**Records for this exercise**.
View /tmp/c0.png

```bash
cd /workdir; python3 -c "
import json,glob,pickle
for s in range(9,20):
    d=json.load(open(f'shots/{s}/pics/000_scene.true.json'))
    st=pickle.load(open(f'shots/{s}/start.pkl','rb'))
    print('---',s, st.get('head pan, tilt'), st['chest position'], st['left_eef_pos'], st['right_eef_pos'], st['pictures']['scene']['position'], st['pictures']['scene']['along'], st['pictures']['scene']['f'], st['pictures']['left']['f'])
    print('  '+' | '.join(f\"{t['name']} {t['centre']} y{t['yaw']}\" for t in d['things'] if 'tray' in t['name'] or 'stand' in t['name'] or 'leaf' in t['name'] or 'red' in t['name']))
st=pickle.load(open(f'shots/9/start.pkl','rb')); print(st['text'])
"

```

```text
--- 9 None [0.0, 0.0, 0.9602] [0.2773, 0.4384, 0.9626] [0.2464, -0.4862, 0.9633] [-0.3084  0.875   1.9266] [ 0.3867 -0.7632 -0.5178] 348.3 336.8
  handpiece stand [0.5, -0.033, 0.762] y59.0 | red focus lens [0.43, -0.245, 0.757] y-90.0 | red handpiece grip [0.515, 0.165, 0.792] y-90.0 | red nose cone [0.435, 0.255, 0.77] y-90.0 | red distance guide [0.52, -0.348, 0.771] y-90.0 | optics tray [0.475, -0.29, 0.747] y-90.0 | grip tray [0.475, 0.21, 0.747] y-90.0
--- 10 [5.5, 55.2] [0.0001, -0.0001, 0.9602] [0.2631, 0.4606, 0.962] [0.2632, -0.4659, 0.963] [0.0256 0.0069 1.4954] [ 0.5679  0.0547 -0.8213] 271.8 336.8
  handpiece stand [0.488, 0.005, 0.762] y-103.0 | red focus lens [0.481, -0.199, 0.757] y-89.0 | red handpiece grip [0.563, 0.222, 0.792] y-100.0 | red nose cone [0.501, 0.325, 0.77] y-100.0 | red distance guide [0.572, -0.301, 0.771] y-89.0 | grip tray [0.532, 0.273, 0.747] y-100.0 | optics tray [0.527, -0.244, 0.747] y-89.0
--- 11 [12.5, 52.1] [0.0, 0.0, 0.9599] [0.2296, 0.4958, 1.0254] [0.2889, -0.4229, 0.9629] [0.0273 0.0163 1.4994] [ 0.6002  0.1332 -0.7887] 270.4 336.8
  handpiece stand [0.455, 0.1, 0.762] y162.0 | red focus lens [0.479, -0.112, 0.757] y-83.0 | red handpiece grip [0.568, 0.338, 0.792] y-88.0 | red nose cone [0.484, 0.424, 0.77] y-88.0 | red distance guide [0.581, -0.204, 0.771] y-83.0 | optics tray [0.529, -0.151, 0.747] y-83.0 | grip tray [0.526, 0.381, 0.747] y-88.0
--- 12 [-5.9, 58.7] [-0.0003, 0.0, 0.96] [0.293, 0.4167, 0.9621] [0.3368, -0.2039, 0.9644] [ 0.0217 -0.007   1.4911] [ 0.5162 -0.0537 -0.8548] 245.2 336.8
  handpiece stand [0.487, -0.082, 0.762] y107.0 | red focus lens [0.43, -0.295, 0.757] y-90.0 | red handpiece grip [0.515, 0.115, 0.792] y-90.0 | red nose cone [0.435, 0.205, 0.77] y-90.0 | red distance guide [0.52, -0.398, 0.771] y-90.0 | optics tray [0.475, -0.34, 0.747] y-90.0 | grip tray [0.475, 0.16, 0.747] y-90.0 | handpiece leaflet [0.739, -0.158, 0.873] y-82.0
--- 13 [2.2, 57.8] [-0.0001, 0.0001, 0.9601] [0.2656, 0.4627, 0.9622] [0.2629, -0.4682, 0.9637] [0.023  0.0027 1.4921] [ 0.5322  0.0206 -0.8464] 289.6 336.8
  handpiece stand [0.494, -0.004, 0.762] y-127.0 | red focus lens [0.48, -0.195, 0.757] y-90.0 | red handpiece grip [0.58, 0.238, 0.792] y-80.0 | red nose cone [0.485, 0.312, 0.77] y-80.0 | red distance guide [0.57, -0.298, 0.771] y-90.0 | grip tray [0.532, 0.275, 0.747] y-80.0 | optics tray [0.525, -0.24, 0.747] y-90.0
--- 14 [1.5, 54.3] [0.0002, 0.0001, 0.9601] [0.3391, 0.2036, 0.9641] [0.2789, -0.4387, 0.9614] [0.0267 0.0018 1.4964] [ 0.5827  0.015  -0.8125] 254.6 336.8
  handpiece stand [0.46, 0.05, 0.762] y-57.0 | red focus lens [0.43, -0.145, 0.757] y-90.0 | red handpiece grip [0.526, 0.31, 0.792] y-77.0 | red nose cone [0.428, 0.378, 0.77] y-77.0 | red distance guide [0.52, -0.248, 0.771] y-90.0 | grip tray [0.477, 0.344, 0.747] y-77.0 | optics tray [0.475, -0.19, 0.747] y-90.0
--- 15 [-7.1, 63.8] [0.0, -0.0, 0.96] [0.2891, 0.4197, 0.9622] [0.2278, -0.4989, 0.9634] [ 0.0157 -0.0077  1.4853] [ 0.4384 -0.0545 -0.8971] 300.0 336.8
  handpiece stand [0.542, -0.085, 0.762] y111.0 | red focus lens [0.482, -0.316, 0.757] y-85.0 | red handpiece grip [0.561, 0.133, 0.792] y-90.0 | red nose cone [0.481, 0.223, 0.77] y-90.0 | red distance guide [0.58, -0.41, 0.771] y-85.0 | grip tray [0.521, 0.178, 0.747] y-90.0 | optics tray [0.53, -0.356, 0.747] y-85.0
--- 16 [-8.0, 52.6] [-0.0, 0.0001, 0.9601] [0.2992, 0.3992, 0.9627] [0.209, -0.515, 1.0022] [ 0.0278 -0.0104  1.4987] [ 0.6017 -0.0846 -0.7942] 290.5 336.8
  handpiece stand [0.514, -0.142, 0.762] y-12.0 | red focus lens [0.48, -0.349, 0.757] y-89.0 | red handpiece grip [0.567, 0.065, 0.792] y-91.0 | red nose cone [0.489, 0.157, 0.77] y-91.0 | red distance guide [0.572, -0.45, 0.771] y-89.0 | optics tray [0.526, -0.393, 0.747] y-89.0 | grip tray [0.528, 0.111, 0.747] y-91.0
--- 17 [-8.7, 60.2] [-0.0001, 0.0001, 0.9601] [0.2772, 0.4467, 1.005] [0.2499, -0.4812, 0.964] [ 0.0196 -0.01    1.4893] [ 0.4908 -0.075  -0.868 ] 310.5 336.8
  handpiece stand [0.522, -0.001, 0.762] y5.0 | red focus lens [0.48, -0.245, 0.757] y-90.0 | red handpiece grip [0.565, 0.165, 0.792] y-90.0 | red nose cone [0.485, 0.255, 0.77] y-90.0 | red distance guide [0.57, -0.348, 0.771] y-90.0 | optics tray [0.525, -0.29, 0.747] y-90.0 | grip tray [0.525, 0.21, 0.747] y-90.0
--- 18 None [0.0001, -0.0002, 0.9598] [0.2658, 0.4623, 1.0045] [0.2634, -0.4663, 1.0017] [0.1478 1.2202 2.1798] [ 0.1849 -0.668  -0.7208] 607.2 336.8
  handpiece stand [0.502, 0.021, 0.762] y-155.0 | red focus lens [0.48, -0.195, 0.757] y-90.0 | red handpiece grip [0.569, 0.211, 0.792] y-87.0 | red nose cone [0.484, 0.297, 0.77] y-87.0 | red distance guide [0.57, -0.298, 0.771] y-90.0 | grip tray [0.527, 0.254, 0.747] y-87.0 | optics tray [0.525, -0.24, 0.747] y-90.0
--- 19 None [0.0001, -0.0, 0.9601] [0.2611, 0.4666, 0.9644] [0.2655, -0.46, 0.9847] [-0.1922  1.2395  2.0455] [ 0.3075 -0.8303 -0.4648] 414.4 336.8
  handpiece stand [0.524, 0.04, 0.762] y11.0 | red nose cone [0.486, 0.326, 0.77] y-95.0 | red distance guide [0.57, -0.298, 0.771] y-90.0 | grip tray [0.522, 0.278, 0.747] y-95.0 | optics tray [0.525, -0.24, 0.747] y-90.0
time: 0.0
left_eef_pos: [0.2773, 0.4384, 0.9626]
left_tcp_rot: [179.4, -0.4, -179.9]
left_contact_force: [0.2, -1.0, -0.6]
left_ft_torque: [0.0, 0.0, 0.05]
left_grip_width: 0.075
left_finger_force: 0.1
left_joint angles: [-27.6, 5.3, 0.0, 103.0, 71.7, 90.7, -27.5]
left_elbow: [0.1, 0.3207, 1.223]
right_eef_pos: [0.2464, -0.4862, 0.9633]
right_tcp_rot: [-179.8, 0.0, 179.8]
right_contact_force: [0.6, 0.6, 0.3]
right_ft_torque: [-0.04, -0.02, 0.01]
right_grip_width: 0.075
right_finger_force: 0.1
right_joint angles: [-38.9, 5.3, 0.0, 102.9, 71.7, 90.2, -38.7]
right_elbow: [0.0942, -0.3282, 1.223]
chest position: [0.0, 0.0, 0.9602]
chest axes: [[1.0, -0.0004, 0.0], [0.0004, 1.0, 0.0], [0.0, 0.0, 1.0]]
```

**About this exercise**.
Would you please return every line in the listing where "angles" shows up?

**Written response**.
left_joint angles: [-27.6, 5.3, 0.0, 103.0, 71.7, 90.7, -27.5]
right_joint angles: [-38.9, 5.3, 0.0, 102.9, 71.7, 90.2, -38.7]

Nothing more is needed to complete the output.